Like the size of the universe, Easter is almost too big for our human minds to grapple with. So we confine ourselves to reciting facts and beliefs. Our universe is 13 billion light years wide and came from literally nothing. Jesus Christ was raised from the dead and appeared to his disciples. 

There is a real fear of the Resurrection among the faithful. Not in the way that scripture speaks of the fear of God, but a much more basic fear of the schoolchild that we’re not getting it right. It’s as if we’re meant to believe but can’t, with a dash of the awful dread that those who say that - rather like Donald Trump - it’s not to be taken literally but seriously might just be right. 

It’s the fear of the yawning abyss between literal truth (in Greek, logos) and metaphorical or allegorical truth (mythos). And it’s as if we’re being forced to make a choice that, in conscience, we can’t. As such, it becomes what St Paul might call a stumbling block, something that gets in the way rather than illuminates. And it’s one we quietly ignore. 

I think I want to say that we need to be liberated from the worry that there’s a right way to interpret it, or that there’s a binary choice to be made between literal and metaphorical truth. In the events of Easter morning, we’re being offered a both/and response rather than an either/or choice. 

In this model, historicity is useful but insufficient. We know as a historical fact that Jesus of Nazareth was crucified by the Roman authorities and we can very reasonably assume, in historical terms, that one of his disciples, a woman from Magdala called Mary, went to his tomb after the Jewish sabbath and found it empty. 

Thereafter the experience of the Resurrection becomes harder, if not impossible, to describe. Not just for us, but especially for the first witnesses to it. That’s partly why this gospel scripture is written in a way that is unlike any other, more breathless, more personal, more anecdotal and more experiential. It’s as if the insurgent Jesus movement is seeing in colour for the first time. 

If we’re looking for a miracle, incidentally, here it is. Whatever has happened, the utter defeat and dispersal of this small, provincial band of rebels in death and despair has been irreversibly transformed within three days. The two-word modern term for this phenomenon might be: Go figure. 

But we should not avert our eyes from less convenient phenomena, evidence that is not just metaphorical or allegorical but which may be downright worldly and motivated by expedience. It isn’t controversial to observe that there is a difference between the empty-tomb narratives and the apparitions (as the Roman Catholic catechism calls them) of the risen Christ, the latter in part arising from competing factions for patriarchal authority the earliest formation of Church. 

The empty tomb isn’t just evidence of the risen Christ. It’s there to show us symbolically where God is not. In John’s gospel, Mary sees cherubim sitting at the head and foot of the slab on which the body lay, echoing the mercy-seat of the ancient ark of the covenant, the empty throne of the invisible Jewish God, Yahweh.

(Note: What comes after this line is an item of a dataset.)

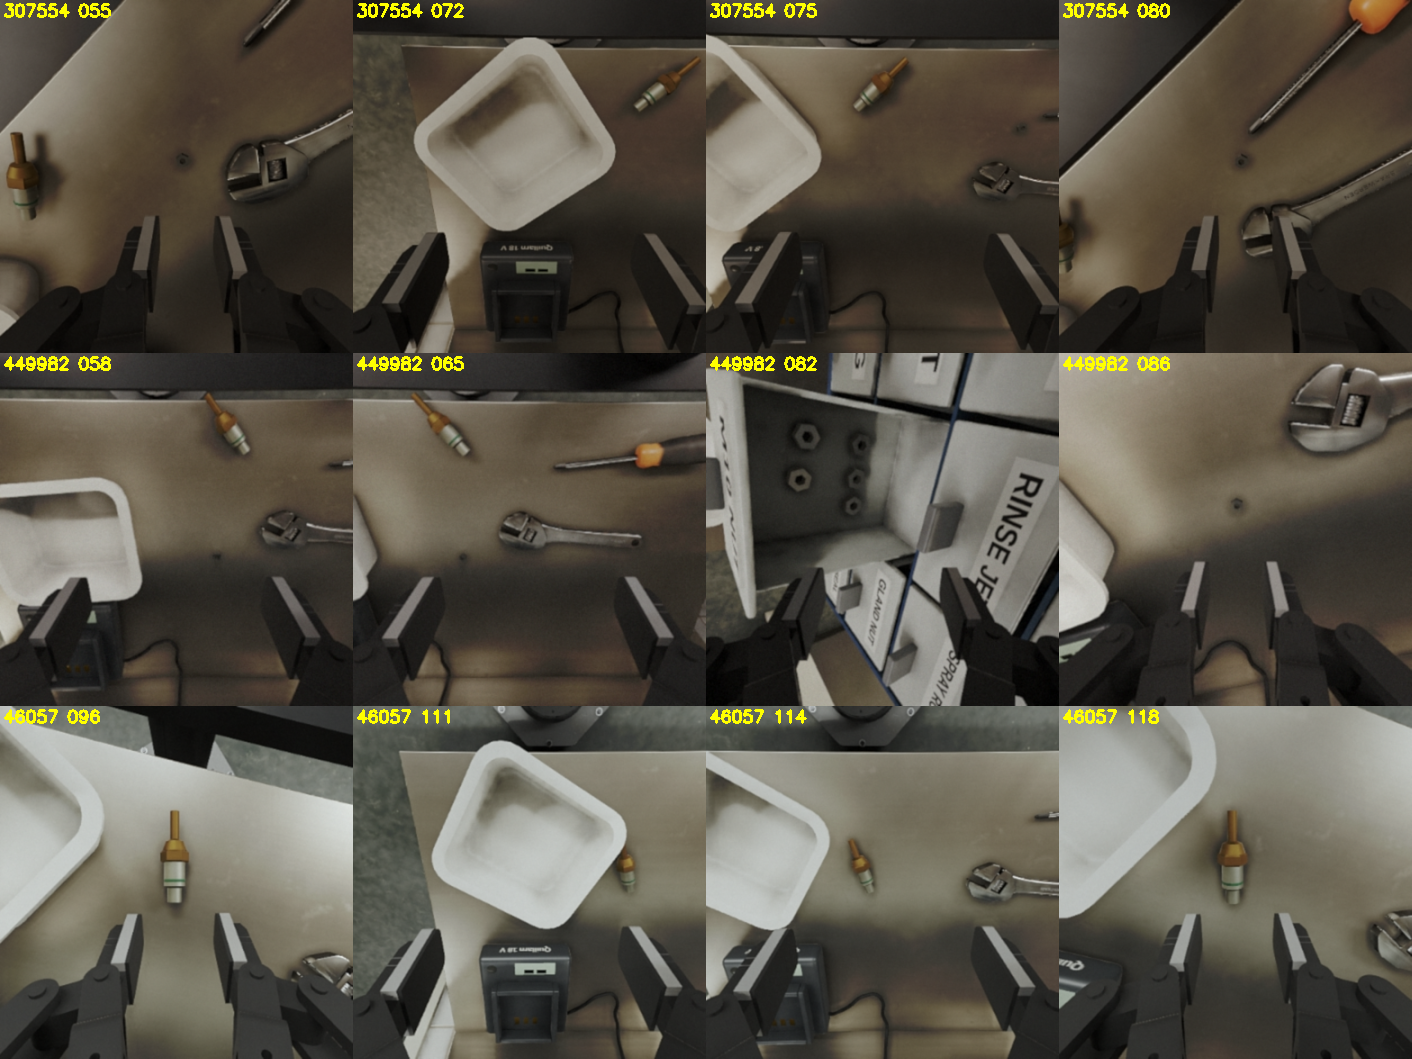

The Christ has “gone ahead” to continue the living work of God in his nascent Church of the new covenant. 

Above all (and those two words can be read literally), this dualistic approach to the Resurrection calls its observers to relax about it, to let go of our understanding of it. The words and actions of the risen Christ often seem to confirm as much: "Don't hang on to me", "Shalom" (Peace be with you), "Come and eat", "Feed my lambs". 

So, struggling to comprehend the Resurrection isn’t a deal-breaker. In a way, the divine message is that the biggest miracle of all is no big deal. Life really does go on.